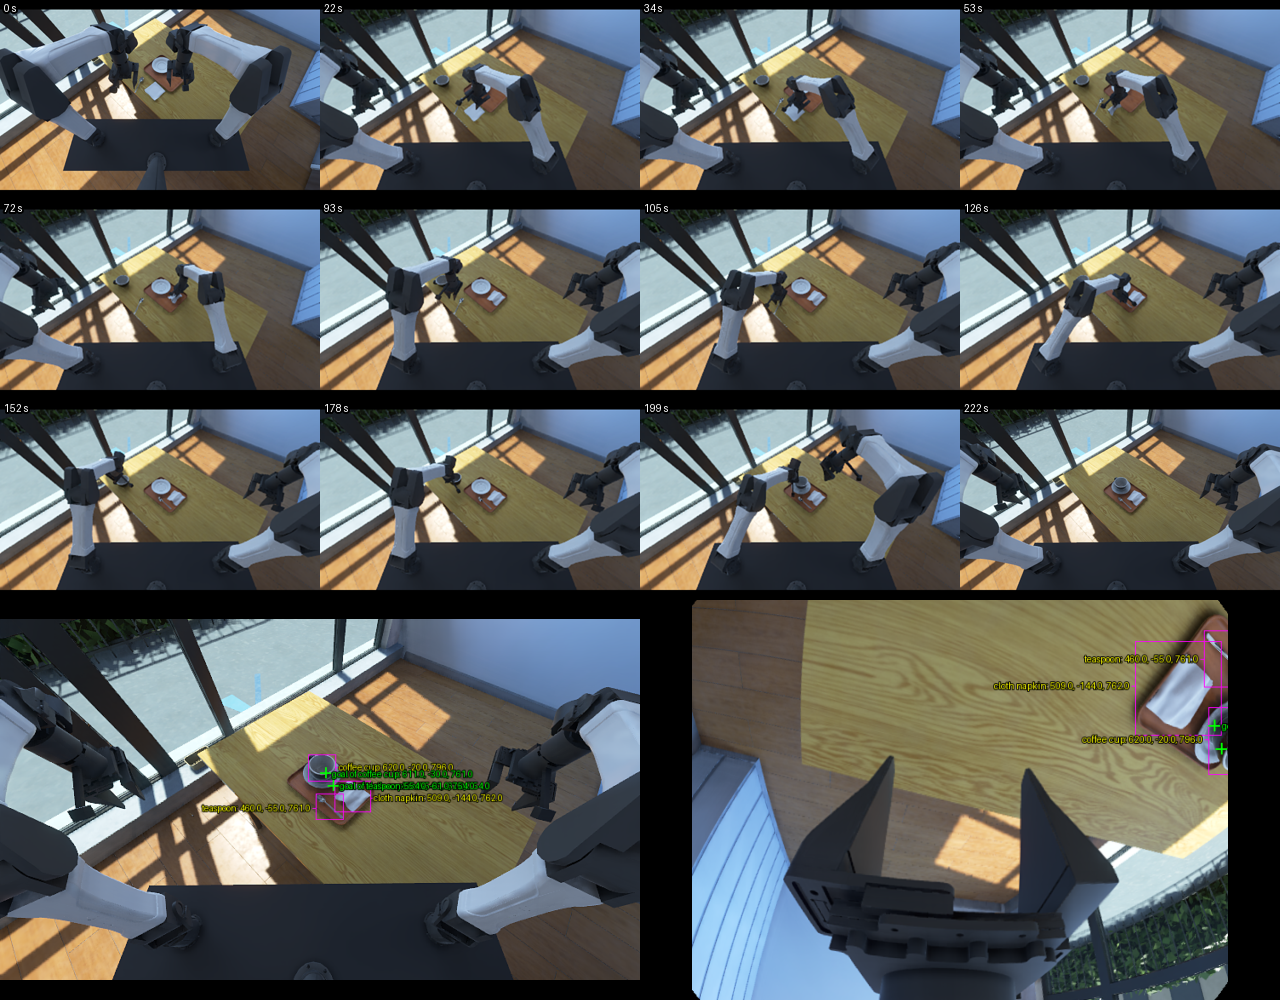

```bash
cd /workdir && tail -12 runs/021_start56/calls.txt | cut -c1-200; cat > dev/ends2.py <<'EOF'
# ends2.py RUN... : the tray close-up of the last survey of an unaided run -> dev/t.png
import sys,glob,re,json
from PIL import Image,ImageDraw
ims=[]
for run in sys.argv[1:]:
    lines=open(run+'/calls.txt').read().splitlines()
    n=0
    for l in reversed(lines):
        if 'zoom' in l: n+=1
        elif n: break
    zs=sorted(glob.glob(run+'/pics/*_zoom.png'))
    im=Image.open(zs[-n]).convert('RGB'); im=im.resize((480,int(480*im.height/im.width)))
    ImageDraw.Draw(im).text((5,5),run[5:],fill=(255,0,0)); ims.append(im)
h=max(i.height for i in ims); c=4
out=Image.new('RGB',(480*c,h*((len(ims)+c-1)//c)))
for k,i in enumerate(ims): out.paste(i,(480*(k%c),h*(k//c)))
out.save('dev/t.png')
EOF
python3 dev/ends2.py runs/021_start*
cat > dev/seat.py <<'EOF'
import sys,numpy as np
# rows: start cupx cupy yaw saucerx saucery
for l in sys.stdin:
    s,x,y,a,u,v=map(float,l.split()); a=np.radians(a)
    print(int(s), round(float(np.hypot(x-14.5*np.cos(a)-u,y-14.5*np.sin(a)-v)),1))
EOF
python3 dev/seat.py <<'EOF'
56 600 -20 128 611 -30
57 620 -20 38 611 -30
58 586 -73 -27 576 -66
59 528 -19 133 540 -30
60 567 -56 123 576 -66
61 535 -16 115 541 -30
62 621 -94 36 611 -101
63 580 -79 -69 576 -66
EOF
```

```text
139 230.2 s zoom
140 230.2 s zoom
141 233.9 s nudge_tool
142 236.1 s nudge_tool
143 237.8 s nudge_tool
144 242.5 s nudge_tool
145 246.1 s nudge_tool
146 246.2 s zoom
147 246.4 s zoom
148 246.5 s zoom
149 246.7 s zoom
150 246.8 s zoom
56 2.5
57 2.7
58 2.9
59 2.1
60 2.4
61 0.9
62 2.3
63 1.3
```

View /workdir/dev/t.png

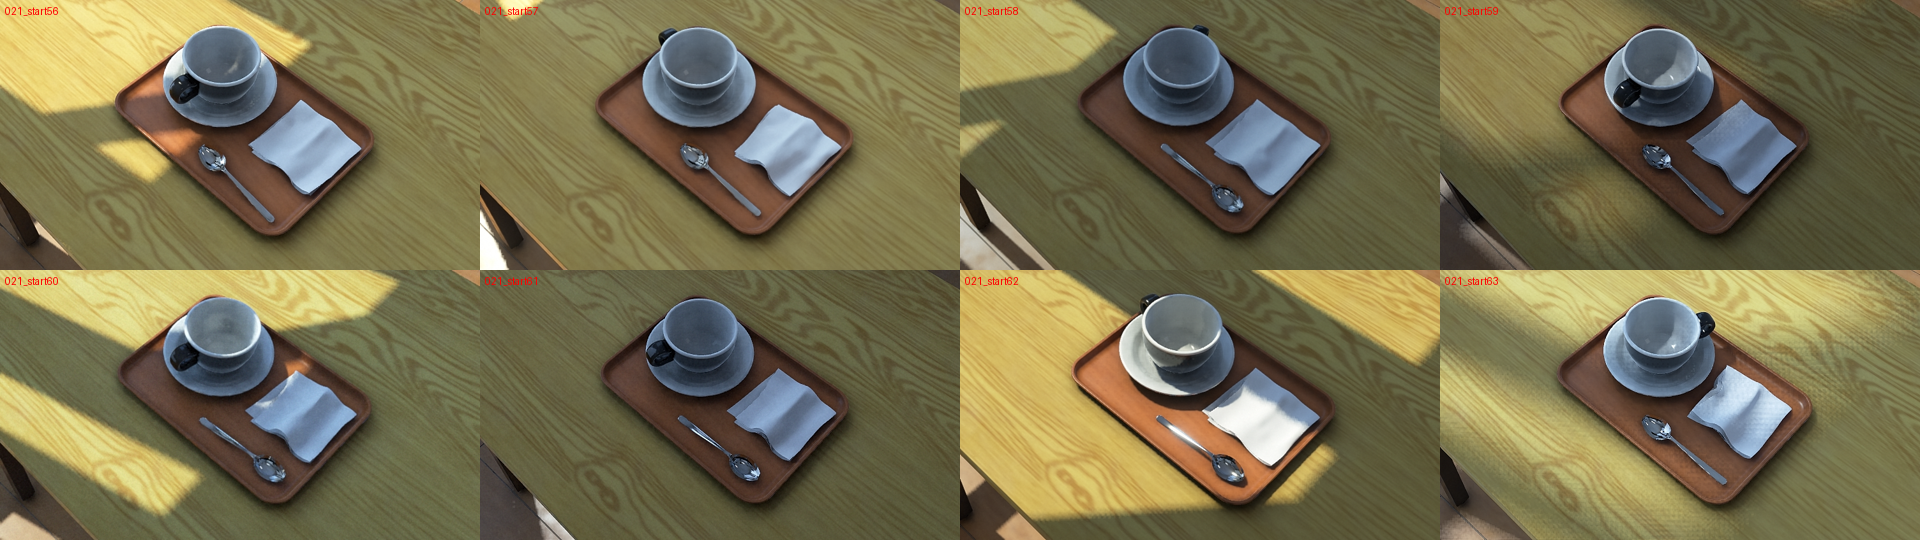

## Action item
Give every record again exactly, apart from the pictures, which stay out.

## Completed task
```bash
cd /workdir && tail -12 runs/021_start56/calls.txt | cut -c1-200; cat > dev/ends2.py <<'EOF'
# ends2.py RUN... : the tray close-up of the last survey of an unaided run -> dev/t.png
import sys,glob,re,json
from PIL import Image,ImageDraw
ims=[]
for run in sys.argv[1:]:
    lines=open(run+'/calls.txt').read().splitlines()
    n=0
    for l in reversed(lines):
        if 'zoom' in l: n+=1
        elif n: break
    zs=sorted(glob.glob(run+'/pics/*_zoom.png'))
    im=Image.open(zs[-n]).convert('RGB'); im=im.resize((480,int(480*im.height/im.width)))
    ImageDraw.Draw(im).text((5,5),run[5:],fill=(255,0,0)); ims.append(im)
h=max(i.height for i in ims); c=4
out=Image.new('RGB',(480*c,h*((len(ims)+c-1)//c)))
for k,i in enumerate(ims): out.paste(i,(480*(k%c),h*(k//c)))
out.save('dev/t.png')
EOF
python3 dev/ends2.py runs/021_start*
cat > dev/seat.py <<'EOF'
import sys,numpy as np
# rows: start cupx cupy yaw saucerx saucery
for l in sys.stdin:
    s,x,y,a,u,v=map(float,l.split()); a=np.radians(a)
    print(int(s), round(float(np.hypot(x-14.5*np.cos(a)-u,y-14.5*np.sin(a)-v)),1))
EOF
python3 dev/seat.py <<'EOF'
56 600 -20 128 611 -30
57 620 -20 38 611 -30
58 586 -73 -27 576 -66
59 528 -19 133 540 -30
60 567 -56 123 576 -66
61 535 -16 115 541 -30
62 621 -94 36 611 -101
63 580 -79 -69 576 -66
EOF
```

```text
139 230.2 s zoom
140 230.2 s zoom
141 233.9 s nudge_tool
142 236.1 s nudge_tool
143 237.8 s nudge_tool
144 242.5 s nudge_tool
145 246.1 s nudge_tool
146 246.2 s zoom
147 246.4 s zoom
148 246.5 s zoom
149 246.7 s zoom
150 246.8 s zoom
56 2.5
57 2.7
58 2.9
59 2.1
60 2.4
61 0.9
62 2.3
63 1.3
```

View /workdir/dev/t.png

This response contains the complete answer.